Ses petits doigts de fée se mettent en pause. Ses lèvres ( qu'elle refuse de peindre en couleur ) sont tordues, les coins abaissées vers ses genoux qui sont recroquevillés l'un sur l'autre.
⸺ Bien sûr, Gabriele. Je te vois morose depuis un mois, je n'en peut plus. Toi et Kristjan, vous faites vraiment la paire.
⸺ C'est... un compliment ?
⸺ C'est à toi de voir. Toujours est-il que tu vas me faire le plaisir de lever tes petites fesses et d'aller te changer puisque je t'emmène dans un de mes endroits favoris. ( Gabriele n'ose pas lui dire non. À quoi bon lutter contre Veline Elezi ? )
⸺ D'accord. Tu sais à quelle heure les garçons rentreront ? Faudrait peut-être les prévenir... ( Et ses yeux dans le vide donnent l'impression qu'elle cherche un fantôme ; le sien. Gabriele ne trouve pas. )
⸺ Ils sont grands, Gabriele. Ils vont se démerder. ( Et cette obligation de prononcer le nom Gabriele dès qu'il faut lui adresser la parole. Veline a peur qu'elle oublie son nom, sinon. )
⸺ Peut-être qu'ils vont s'inquiéter, non ? S'ils rentrent et que nous ne sommes pas à la maison... Peut-être qu'ils vont être inquiets.
⸺ Peut-être, mais Gabriele, laisse moi te dire un secret : il y a quelque chose de formidable qui existe désormais, ce sont les téléphones portables.
Et l'italienne pèse le pour et le contre. ( Attendant sa réponse, Veline attrape sa palette de maquillage ; timidement présente dans son foutoir. )
⸺ C'est d'accord. Mais seulement si tu m'autorise à passer un coup de fil avant.
⸺ Je ne suis pas un monstre, Gabie. Évidemment. ( Et ses mains s'affairent de nouveau, ajoutant grossièrement du fard à paupières vert sur le dessus de ses yeux. )
⸺ Ok. Je reviens vite. J'suis déjà prête, de toute façon.
Et Veline dévisage la fameuse tenue en question, un jogging taché par la sauce de son repas de ce midi ; et ses larmes.
⸺ Alors non, ma belle. Tu téléphone puis tu te changes, zéro négociations possibles. ( Quand elle reviendra, une tenue concoctée par la rousse sera là, étalée sur le lit, n'attendant qu'elle. )

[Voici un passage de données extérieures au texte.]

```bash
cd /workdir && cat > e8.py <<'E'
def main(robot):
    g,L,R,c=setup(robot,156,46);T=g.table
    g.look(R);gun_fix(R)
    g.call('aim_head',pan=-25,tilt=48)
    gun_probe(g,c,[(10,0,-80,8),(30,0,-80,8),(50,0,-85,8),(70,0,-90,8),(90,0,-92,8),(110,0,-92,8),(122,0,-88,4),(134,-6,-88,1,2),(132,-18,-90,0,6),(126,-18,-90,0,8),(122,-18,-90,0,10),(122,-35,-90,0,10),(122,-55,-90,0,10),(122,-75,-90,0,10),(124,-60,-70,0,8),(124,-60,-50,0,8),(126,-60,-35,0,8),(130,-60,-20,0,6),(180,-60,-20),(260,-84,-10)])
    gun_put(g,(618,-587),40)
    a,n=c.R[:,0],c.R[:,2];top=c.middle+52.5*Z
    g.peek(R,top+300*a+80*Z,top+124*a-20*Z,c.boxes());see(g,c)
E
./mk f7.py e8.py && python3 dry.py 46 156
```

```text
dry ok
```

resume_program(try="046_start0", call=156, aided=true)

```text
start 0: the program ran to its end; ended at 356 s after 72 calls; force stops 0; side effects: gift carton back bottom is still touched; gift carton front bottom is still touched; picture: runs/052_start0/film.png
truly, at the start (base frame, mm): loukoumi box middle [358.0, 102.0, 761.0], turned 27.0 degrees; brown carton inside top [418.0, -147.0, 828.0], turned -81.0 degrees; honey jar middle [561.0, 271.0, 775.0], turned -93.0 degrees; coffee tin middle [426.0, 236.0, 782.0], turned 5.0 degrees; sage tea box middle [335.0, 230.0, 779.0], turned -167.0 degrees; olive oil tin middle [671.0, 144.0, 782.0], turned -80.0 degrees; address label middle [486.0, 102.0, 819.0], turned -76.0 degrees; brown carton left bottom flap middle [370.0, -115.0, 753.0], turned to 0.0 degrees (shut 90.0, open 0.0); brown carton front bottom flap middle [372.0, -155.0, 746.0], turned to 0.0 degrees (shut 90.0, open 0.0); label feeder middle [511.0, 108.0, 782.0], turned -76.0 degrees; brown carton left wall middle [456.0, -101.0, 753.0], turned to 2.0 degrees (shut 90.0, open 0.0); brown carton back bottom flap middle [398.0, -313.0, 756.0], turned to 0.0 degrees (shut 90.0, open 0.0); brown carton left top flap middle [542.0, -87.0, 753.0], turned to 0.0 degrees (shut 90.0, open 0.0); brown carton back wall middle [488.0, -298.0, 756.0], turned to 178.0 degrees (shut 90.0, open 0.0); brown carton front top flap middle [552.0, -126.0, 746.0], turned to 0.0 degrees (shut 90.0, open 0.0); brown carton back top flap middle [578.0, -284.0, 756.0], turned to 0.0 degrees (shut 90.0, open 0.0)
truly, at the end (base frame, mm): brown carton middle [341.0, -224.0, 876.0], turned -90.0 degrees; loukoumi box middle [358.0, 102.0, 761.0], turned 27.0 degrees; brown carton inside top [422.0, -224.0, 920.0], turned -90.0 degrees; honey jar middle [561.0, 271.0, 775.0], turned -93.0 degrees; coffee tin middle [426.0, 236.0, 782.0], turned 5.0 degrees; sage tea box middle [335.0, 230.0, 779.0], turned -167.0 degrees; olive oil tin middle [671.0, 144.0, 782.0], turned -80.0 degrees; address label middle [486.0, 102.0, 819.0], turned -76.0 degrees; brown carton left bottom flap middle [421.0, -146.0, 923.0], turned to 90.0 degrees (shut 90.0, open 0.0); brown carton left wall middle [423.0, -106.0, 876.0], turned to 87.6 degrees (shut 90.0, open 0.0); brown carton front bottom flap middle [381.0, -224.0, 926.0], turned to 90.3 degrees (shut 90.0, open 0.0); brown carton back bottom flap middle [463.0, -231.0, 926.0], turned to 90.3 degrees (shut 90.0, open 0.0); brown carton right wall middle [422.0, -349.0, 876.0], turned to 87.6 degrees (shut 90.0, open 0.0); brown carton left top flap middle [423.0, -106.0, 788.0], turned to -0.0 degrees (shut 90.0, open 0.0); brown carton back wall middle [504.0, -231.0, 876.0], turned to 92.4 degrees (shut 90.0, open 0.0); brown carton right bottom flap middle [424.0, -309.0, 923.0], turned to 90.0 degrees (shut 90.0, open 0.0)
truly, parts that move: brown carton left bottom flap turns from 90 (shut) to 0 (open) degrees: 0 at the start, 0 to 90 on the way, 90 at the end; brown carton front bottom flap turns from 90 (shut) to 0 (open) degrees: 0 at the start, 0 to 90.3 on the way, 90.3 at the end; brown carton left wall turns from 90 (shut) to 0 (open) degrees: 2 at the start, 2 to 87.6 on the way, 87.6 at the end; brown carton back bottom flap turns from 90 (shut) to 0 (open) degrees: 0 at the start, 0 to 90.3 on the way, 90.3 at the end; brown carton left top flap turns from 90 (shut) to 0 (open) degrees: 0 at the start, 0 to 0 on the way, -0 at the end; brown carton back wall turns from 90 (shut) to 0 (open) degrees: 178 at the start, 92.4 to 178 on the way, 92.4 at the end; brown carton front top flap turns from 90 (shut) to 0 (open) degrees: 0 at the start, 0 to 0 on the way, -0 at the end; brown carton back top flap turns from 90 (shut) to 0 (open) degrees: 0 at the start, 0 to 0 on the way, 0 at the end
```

Gabriele acquiesce et se faufile hors de la pièce, rôdant dans les couloirs ; passant devant l'ancienne chambre parentale, et arrive presque dehors. ( Et la véranda l'accueille avec joie. )
⸺ Allô ? ( Résonne de l'autre côté du téléphone de Gabriele après une série d'innombrables sonneries ; et la nuit tombe directement dans le jardin, où quelques oiseaux piaillent comme si la journée ne faisait que commencer. )
Gabriele répond. ⸺ Deux semaines s'écoulent durant son appel. Les plaies se referment petit à petit et le sel de ses larmes semble de moins en moins cathartique ; ses blessures se ferment.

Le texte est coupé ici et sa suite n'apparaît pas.